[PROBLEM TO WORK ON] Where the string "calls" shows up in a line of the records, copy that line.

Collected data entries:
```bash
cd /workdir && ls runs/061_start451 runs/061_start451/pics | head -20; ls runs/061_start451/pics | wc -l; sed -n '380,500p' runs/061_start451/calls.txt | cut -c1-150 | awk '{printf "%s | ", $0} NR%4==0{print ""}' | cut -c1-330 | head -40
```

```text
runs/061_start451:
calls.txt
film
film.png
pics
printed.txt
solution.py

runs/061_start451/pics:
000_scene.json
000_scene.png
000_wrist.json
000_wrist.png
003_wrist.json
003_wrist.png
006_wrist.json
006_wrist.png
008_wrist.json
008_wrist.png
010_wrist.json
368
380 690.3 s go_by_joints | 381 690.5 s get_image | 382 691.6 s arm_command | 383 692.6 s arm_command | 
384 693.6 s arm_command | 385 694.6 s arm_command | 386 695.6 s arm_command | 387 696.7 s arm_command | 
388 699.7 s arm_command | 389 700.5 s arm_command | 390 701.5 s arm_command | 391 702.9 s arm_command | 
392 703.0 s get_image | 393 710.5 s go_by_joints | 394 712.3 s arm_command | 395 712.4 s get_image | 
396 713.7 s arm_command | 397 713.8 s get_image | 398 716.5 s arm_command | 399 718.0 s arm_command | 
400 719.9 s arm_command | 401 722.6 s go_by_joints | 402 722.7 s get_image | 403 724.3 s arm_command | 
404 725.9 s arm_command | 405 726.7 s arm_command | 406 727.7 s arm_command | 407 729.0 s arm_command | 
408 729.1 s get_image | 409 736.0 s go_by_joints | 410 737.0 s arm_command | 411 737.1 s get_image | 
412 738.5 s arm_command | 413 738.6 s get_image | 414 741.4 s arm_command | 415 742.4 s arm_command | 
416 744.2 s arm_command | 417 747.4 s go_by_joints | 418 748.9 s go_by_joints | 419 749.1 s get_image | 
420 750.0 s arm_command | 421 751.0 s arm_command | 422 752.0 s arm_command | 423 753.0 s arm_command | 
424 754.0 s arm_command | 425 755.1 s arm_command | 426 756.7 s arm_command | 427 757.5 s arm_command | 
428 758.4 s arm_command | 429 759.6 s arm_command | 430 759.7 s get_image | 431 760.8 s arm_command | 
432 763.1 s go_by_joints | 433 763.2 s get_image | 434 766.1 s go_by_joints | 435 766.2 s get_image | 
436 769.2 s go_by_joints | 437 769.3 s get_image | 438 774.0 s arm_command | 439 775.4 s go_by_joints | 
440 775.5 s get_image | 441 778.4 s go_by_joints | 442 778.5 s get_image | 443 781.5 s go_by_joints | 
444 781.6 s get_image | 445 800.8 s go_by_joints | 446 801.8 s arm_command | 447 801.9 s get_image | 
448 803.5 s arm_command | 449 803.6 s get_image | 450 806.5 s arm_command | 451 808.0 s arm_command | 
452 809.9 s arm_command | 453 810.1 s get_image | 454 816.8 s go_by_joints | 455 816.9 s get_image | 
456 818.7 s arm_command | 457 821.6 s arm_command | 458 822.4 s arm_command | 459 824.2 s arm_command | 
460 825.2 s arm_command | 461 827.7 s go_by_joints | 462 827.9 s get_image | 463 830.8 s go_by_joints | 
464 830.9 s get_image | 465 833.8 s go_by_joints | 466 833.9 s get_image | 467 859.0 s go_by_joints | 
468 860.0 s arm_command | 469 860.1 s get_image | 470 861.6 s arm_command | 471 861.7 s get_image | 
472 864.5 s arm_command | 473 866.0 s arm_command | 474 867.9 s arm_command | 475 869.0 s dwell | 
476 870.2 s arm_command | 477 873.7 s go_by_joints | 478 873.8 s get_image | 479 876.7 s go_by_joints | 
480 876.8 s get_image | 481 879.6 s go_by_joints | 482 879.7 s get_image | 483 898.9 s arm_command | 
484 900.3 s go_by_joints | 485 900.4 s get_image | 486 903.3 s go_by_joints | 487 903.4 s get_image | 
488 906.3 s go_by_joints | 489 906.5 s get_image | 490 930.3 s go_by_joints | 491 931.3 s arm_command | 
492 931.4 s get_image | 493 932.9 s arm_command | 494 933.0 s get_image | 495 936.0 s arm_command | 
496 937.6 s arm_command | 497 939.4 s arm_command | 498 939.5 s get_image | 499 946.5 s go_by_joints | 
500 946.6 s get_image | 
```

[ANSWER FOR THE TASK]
cd /workdir && ls runs/061_start451 runs/061_start451/pics | head -20; ls runs/061_start451/pics | wc -l; sed -n '380,500p' runs/061_start451/calls.txt | cut -c1-150 | awk '{printf "%s | ", $0} NR%4==0{print ""}' | cut -c1-330 | head -40
calls.txt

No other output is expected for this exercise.